O trajeto que levou a esse dicionário, digamos, ricamente ilustrado é bastante incomum. O volume original pertenceu à artista plástica Sachiko Koshikoku e a seu marido, Michio Osawa, um fotógrafo que chegou a documentar a família real japonesa em visita ao Brasil. Desenvolvendo há vários anos o projeto Shunga, serenos e ofegantes, que usa a arte japonesa como ponto de partida, Gal Oppido se uniu aos esforços para arrecadar recursos para o tratamento de Sachiko, que sofria de câncer.
Após o falecimento da artista, em agosto do ano passado, Oppido acabou sendo convidado para avaliar o acervo do casal, com vistas a uma possível doação. "Expliquei que o material tinha muito uso, estava bem desgastado e seria dificultoso dar destino a ele", conta Oppido, em entrevista ao Jornal do Comércio. "Me foi dito, então, que eu poderia ficar com o que me interessasse. Acabei ficando com esse dicionário e com uma outra revista de fotografia, da década de 1960, muito pelo trabalho que desenvolvo sobre shunga", acrescenta.
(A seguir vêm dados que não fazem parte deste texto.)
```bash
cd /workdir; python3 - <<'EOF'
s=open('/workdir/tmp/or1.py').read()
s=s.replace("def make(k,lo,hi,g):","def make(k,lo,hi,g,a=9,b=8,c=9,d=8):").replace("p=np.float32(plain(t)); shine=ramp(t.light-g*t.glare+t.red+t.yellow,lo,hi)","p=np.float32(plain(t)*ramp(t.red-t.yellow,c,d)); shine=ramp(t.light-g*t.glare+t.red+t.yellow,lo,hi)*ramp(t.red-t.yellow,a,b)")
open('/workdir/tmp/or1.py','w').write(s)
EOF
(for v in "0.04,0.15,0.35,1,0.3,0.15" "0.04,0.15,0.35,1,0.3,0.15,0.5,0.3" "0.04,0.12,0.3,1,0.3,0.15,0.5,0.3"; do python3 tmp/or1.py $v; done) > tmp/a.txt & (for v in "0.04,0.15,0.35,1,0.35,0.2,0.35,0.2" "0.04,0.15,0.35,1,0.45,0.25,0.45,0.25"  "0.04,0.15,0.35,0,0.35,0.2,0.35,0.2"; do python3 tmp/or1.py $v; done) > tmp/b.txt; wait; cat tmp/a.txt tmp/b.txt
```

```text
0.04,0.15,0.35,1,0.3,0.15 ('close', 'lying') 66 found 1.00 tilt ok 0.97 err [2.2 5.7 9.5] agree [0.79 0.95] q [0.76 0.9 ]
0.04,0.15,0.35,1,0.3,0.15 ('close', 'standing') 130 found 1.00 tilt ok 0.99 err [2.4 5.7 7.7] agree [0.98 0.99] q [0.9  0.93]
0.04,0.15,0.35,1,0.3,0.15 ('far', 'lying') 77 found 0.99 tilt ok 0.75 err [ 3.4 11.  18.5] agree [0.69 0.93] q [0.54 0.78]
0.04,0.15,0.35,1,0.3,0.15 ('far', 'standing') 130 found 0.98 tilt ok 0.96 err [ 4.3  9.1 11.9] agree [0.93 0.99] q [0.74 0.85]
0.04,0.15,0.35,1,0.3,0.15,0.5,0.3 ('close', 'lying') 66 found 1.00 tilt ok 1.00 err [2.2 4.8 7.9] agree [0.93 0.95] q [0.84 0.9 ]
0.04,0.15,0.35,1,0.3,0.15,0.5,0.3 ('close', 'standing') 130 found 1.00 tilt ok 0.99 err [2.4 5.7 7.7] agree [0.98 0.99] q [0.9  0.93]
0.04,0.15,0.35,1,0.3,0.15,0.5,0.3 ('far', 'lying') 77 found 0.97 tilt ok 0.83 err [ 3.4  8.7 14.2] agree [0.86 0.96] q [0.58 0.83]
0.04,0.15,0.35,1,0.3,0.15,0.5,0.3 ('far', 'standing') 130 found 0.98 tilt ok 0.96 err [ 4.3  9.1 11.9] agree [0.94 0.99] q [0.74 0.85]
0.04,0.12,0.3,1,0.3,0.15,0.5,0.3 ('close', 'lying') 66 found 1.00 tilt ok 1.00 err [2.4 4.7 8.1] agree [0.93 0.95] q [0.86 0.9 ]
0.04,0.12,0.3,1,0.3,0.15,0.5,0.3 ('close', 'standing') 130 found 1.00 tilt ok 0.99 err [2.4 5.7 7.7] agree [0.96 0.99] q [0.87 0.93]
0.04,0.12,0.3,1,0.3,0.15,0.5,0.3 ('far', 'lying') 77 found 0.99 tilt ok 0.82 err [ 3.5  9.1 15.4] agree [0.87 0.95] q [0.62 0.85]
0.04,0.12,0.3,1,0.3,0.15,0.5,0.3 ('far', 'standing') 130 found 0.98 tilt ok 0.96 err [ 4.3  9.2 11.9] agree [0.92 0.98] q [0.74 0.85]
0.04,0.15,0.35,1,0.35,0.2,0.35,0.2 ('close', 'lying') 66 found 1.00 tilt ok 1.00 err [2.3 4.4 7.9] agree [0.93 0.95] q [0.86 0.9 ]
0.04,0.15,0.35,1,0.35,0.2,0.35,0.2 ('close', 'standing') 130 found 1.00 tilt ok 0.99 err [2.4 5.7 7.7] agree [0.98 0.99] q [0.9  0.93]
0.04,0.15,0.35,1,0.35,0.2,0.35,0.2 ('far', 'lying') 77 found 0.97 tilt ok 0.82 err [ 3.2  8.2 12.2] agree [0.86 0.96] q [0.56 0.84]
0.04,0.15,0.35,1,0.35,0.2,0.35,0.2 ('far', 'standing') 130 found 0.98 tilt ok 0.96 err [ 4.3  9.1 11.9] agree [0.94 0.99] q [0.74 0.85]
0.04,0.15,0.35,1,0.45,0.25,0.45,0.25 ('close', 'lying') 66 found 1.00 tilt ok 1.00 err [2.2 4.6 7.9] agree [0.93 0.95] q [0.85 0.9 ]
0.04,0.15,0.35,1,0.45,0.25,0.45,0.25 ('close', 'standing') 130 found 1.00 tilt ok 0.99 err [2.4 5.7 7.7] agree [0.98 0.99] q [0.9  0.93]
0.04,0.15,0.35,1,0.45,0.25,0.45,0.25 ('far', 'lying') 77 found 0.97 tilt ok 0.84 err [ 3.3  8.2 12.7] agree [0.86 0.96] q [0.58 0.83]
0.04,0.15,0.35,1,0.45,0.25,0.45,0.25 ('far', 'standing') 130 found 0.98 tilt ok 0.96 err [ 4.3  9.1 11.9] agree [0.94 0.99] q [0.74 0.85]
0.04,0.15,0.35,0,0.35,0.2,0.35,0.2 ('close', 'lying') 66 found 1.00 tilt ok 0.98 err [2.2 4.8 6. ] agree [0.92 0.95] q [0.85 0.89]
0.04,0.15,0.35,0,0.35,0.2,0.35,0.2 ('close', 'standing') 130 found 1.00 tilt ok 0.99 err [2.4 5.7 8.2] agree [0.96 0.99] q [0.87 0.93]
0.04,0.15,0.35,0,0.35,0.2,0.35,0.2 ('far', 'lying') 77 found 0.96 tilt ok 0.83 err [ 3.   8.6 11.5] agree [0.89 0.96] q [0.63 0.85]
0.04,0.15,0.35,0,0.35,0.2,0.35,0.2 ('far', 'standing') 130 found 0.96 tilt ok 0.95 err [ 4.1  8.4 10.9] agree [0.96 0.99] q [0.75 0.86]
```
A presença do dicionário acabou virando, de forma inesperada, uma provocação artística para seu novo dono. "O dicionário físico é uma nuvem semântica, como diz o (compositor e ensaísta) José Miguel Wisnik. Várias palavras acabam convivendo naquelas páginas duplas. Fiquei impressionado pelo fato do volume ter sido muito usado, e pensando em como ele tinha sido uma interface para acessar um novo país, a partir da língua pátria", explica. "Eu estive desenhando muito durante a pandemia, e o dicionário ficava sempre a poucos metros dos meus olhos. Aí, como eu sempre gostei de desenhar em superfície, resolvi abri-lo e fazer uma seleção de palavras que tivessem ligação com o universo do shunga."
A próxima etapa foi chamar Celina Ishikawa, que criou pequenos versos eróticos a partir de cada palavra-chave escolhida originalmente pelo ilustrador. Na hora de dar acabamento ao livro, Oppido optou por um formato que remetesse às embalagens tradicionais japonesas - "uma peça muito concisa, sintética e que tivesse um ritual de manuseio", afirma. O resultado final é, nas palavras do autor, uma espécie de objeto-tributo a Sachiko Koshikoku e Michio Osawa, que reinventa criativamente um objeto que marcou a trajetória de ambos no Brasil - além de, é claro, propor novas camadas de significado a essa interação entre culturas (aparentemente) tão distantes.
Do mesmo modo que um dicionário (erótico ou não) se desdobra em diferentes direções, o Pequeno dicionário erótico ilustrado japonês português japonês deve ganhar outros contornos no futuro próximo. Alguns versos de Celina, com acento pronunciado para o feminino ou masculino, devem ser transformados em vídeo, com trilha sonora de Ricardo Severo. "Mais adiante, eu penso em dar desdobramento como coreografia, já que eu fotografo dança com frequência também. São uma série de vetores, em suportes diferentes", explica.
E a revista dos anos 1960, que Oppido tomou para si junto com o dicionário de Sachiko e Michio, também vai virar arte em breve. A ideia, que o artista descreve como "uma espécie de revista-revista", está sendo desenvolvida ao lado da pesquisadora de cultura japonesa Christine Greiner. Resta aguardar para ver de que modo será concretizada mais essa ponte entre mundos: Japão e Brasil, palavra e imaginação.